What is the packing efficiency of a face-centered cubic unit cell...

Question

What is the packing efficiency of a face-centered cubic unit cell? Please show your work.

Accepted Answer

Understand that packing efficiency is the fraction of volume in a crystal structure that is occupied by the constituent particles (atoms, ions, or molecules).. Recognize that in a face-centered cubic (FCC) unit cell, there are 4 atoms per unit cell. This is calculated as: 8 corner atoms × 1/8 (each corner atom is shared by 8 unit cells) + 6 face atoms × 1/2 (each face atom is shared by 2 unit cells) = 4 atoms.. Recall that the volume of a sphere (atom) is given by $ V = \frac{4}{3} \pi r^3 $, where $ r $ is the radius of the atom.. Calculate the volume of the FCC unit cell.

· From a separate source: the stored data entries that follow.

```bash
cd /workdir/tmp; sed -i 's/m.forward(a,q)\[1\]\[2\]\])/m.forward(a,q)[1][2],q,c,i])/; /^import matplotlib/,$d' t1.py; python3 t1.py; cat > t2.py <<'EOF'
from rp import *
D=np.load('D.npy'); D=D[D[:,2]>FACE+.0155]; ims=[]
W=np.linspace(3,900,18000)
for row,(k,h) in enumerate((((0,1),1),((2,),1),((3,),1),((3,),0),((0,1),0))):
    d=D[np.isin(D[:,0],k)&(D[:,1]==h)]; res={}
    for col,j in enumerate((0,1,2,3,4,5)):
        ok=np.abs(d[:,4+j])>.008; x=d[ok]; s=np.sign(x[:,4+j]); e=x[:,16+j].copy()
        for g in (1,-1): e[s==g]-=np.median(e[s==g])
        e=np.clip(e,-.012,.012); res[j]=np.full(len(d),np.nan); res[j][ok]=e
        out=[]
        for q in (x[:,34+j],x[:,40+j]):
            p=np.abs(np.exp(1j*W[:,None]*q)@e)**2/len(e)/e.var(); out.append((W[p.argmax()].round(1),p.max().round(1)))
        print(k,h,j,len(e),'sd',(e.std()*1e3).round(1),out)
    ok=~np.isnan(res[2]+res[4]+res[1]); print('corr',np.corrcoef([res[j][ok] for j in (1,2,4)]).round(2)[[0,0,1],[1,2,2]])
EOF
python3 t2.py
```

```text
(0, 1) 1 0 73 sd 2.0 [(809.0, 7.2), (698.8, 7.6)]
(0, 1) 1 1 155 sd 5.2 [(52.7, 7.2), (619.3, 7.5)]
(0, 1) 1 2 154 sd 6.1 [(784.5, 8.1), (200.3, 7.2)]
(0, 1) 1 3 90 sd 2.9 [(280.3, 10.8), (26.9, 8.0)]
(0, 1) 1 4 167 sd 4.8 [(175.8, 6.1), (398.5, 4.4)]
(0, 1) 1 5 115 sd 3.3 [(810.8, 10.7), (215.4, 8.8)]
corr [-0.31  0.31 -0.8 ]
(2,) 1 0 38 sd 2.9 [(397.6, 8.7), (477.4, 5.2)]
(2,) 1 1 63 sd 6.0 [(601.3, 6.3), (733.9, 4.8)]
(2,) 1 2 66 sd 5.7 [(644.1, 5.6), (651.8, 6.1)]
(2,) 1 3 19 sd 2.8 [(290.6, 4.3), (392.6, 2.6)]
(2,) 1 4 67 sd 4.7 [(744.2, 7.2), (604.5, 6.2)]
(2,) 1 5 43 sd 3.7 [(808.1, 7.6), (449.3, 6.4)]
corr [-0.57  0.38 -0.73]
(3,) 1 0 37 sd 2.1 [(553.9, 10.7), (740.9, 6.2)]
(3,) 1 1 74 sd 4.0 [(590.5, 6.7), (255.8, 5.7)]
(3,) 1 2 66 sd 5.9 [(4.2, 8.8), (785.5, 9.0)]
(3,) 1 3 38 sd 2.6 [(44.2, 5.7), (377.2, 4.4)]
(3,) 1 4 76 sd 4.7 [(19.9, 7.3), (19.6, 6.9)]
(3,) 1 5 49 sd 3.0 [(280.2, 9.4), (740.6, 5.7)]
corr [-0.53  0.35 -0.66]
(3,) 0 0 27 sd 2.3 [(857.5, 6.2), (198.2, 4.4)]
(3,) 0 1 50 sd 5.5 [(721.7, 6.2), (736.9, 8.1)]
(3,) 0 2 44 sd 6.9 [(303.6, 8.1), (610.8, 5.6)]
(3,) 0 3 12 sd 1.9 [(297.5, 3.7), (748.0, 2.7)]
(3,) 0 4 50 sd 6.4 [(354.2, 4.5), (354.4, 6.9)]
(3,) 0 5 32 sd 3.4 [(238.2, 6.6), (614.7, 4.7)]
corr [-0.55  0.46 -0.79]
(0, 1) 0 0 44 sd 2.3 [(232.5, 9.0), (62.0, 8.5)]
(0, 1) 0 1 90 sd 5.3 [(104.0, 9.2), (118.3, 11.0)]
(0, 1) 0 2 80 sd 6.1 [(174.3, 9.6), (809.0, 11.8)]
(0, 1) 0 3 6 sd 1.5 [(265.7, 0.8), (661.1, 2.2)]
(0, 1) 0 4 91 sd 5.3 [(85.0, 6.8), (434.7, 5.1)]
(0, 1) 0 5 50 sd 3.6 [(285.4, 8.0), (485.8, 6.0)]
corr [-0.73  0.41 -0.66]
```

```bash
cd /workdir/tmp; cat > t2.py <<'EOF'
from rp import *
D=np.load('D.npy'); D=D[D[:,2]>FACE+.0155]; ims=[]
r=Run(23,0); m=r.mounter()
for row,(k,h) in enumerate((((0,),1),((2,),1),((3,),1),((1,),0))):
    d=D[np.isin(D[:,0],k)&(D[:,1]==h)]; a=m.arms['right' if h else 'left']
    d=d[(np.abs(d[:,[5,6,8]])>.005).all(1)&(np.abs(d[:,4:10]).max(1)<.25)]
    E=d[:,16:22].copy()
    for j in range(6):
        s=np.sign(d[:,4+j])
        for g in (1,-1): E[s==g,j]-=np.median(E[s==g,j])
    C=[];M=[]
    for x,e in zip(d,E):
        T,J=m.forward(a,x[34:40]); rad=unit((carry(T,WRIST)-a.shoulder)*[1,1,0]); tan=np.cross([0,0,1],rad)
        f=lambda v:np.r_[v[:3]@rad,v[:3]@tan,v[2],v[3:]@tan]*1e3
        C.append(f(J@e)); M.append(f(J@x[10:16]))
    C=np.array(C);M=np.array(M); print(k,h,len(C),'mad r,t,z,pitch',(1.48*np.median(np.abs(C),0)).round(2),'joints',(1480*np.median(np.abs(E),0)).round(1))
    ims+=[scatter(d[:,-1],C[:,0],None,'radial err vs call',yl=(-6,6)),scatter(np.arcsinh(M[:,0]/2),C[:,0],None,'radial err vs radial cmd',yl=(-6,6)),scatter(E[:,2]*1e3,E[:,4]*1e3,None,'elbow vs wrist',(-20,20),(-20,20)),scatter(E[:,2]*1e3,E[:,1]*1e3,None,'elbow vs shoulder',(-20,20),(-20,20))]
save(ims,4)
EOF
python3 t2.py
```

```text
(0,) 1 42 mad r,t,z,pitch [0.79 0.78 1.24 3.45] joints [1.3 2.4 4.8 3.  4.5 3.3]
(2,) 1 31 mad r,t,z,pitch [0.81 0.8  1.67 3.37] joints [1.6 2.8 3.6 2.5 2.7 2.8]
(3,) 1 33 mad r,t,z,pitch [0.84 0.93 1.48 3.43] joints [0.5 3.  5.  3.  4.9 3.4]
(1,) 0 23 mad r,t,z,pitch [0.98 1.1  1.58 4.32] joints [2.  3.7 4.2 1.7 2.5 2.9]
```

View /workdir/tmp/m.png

The edge length $ a $ of the FCC unit cell is related to the atomic radius $ r $ by the equation $ a = 2\sqrt{2}r $. Therefore, the volume of the unit cell is $ a^3 = (2\sqrt{2}r)^3 $.. Determine the packing efficiency by dividing the total volume of the atoms in the unit cell by the volume of the unit cell, and then multiply by 100 to express it as a percentage. The formula is: $ \text{Packing Efficiency} = \left( \frac{4 \times \frac{4}{3} \pi r^3}{(2\sqrt{2}r)^3} \right) \times 100 $.